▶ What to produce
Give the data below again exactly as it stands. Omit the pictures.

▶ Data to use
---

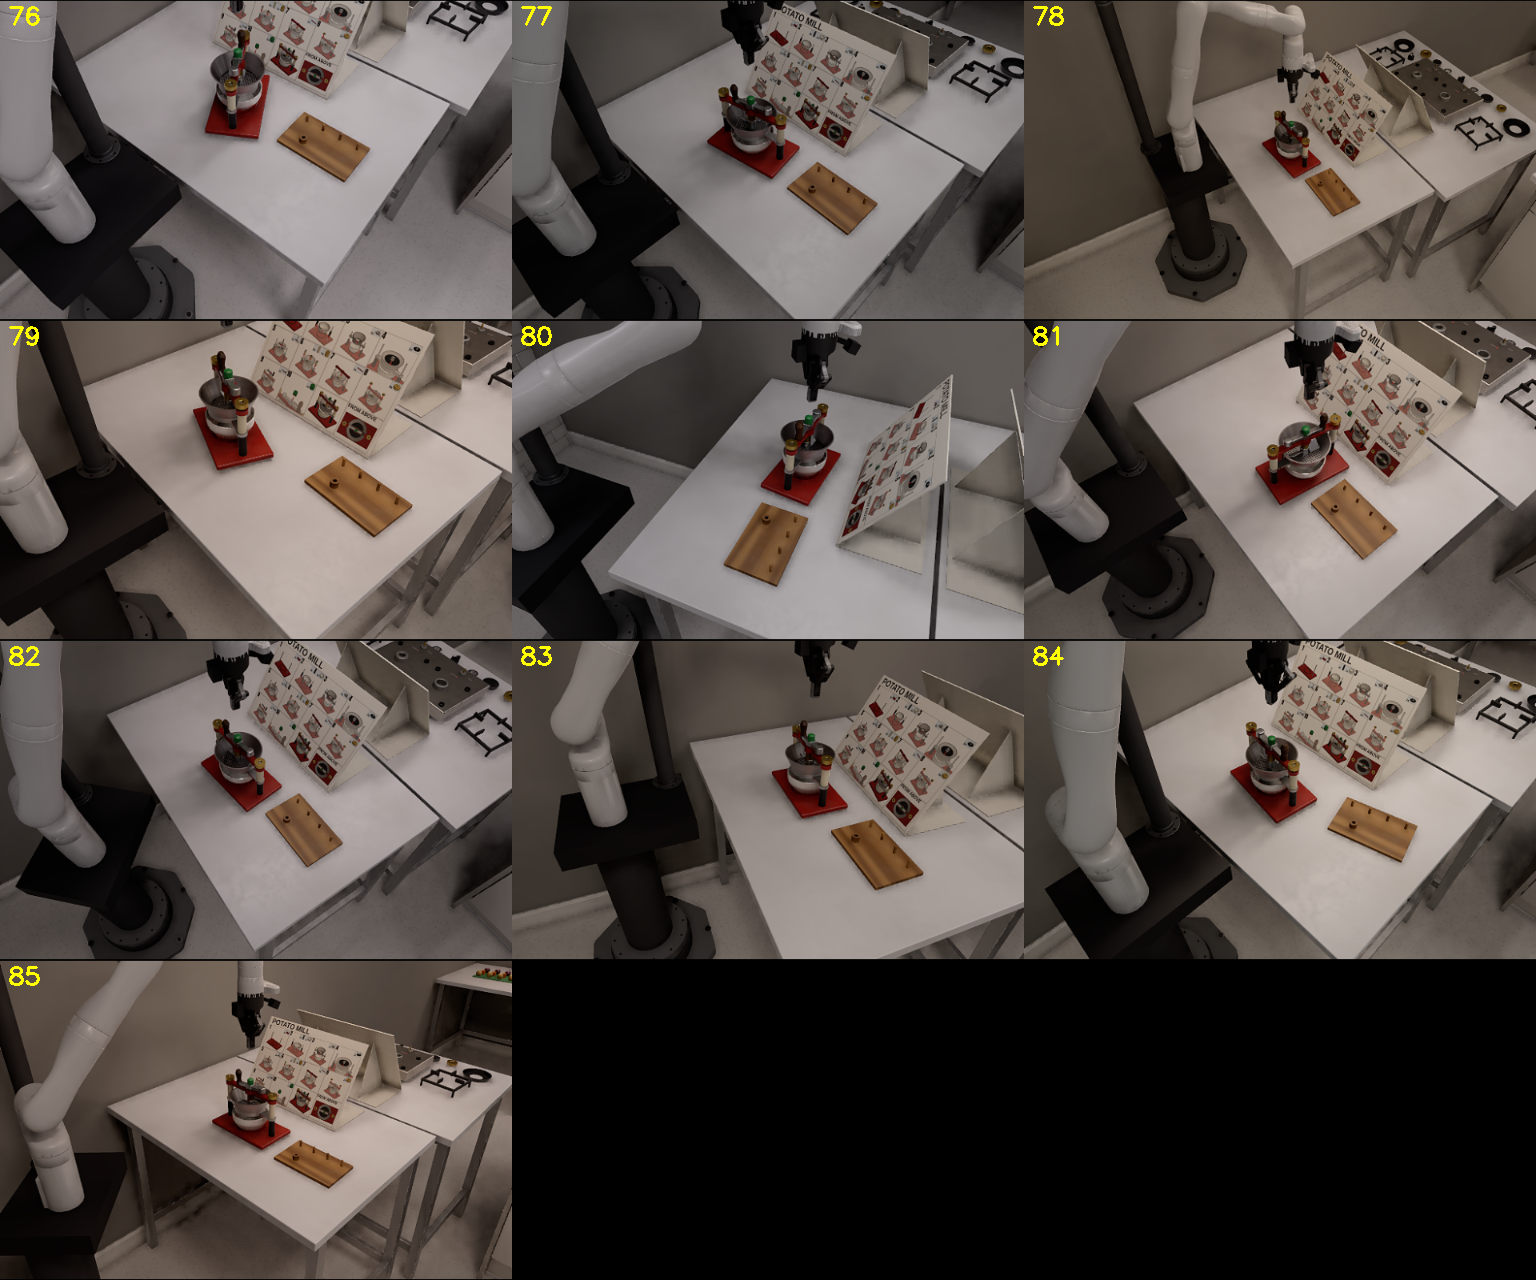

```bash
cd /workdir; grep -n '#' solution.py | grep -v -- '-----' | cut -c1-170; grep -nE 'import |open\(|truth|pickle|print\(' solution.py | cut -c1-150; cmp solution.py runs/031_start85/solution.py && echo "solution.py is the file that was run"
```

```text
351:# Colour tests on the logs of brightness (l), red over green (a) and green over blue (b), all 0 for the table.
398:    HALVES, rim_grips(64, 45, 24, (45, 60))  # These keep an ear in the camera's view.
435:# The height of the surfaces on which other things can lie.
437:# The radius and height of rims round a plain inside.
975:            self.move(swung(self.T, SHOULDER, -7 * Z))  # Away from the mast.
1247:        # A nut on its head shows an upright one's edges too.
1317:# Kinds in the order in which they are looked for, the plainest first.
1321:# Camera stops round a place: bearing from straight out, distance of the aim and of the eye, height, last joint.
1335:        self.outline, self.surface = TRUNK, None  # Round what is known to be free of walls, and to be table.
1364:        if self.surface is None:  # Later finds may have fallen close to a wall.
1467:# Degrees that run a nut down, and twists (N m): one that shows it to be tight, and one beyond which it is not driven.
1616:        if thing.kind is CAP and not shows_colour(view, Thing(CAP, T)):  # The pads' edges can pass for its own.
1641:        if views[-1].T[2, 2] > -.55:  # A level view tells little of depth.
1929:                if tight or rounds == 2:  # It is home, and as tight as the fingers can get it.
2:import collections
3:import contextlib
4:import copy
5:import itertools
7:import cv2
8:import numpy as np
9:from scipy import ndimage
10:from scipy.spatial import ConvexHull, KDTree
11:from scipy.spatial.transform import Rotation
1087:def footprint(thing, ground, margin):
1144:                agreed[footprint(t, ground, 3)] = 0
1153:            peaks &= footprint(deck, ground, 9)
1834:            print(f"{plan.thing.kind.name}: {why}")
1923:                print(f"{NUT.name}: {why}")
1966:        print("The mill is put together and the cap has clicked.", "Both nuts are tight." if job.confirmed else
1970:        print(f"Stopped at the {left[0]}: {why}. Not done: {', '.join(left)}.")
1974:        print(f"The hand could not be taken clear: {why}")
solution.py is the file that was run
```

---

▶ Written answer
```bash
cd /workdir; grep -n '#' solution.py | grep -v -- '-----' | cut -c1-170; grep -nE 'import |open\(|truth|pickle|print\(' solution.py | cut -c1-150; cmp solution.py runs/031_start85/solution.py && echo "solution.py is the file that was run"
```

```text
351:# Colour tests on the logs of brightness (l), red over green (a) and green over blue (b), all 0 for the table.
398:    HALVES, rim_grips(64, 45, 24, (45, 60))  # These keep an ear in the camera's view.
435:# The height of the surfaces on which other things can lie.
437:# The radius and height of rims round a plain inside.
975:            self.move(swung(self.T, SHOULDER, -7 * Z))  # Away from the mast.
1247:        # A nut on its head shows an upright one's edges too.
1317:# Kinds in the order in which they are looked for, the plainest first.
1321:# Camera stops round a place: bearing from straight out, distance of the aim and of the eye, height, last joint.
1335:        self.outline, self.surface = TRUNK, None  # Round what is known to be free of walls, and to be table.
1364:        if self.surface is None:  # Later finds may have fallen close to a wall.
1467:# Degrees that run a nut down, and twists (N m): one that shows it to be tight, and one beyond which it is not driven.
1616:        if thing.kind is CAP and not shows_colour(view, Thing(CAP, T)):  # The pads' edges can pass for its own.
1641:        if views[-1].T[2, 2] > -.55:  # A level view tells little of depth.
1929:                if tight or rounds == 2:  # It is home, and as tight as the fingers can get it.
2:import collections
3:import contextlib
4:import copy
5:import itertools
7:import cv2
8:import numpy as np
9:from scipy import ndimage
10:from scipy.spatial import ConvexHull, KDTree
11:from scipy.spatial.transform import Rotation
1087:def footprint(thing, ground, margin):
1144:                agreed[footprint(t, ground, 3)] = 0
1153:            peaks &= footprint(deck, ground, 9)
1834:            print(f"{plan.thing.kind.name}: {why}")
1923:                print(f"{NUT.name}: {why}")
1966:        print("The mill is put together and the cap has clicked.", "Both nuts are tight." if job.confirmed else
1970:        print(f"Stopped at the {left[0]}: {why}. Not done: {', '.join(left)}.")
1974:        print(f"The hand could not be taken clear: {why}")
solution.py is the file that was run
```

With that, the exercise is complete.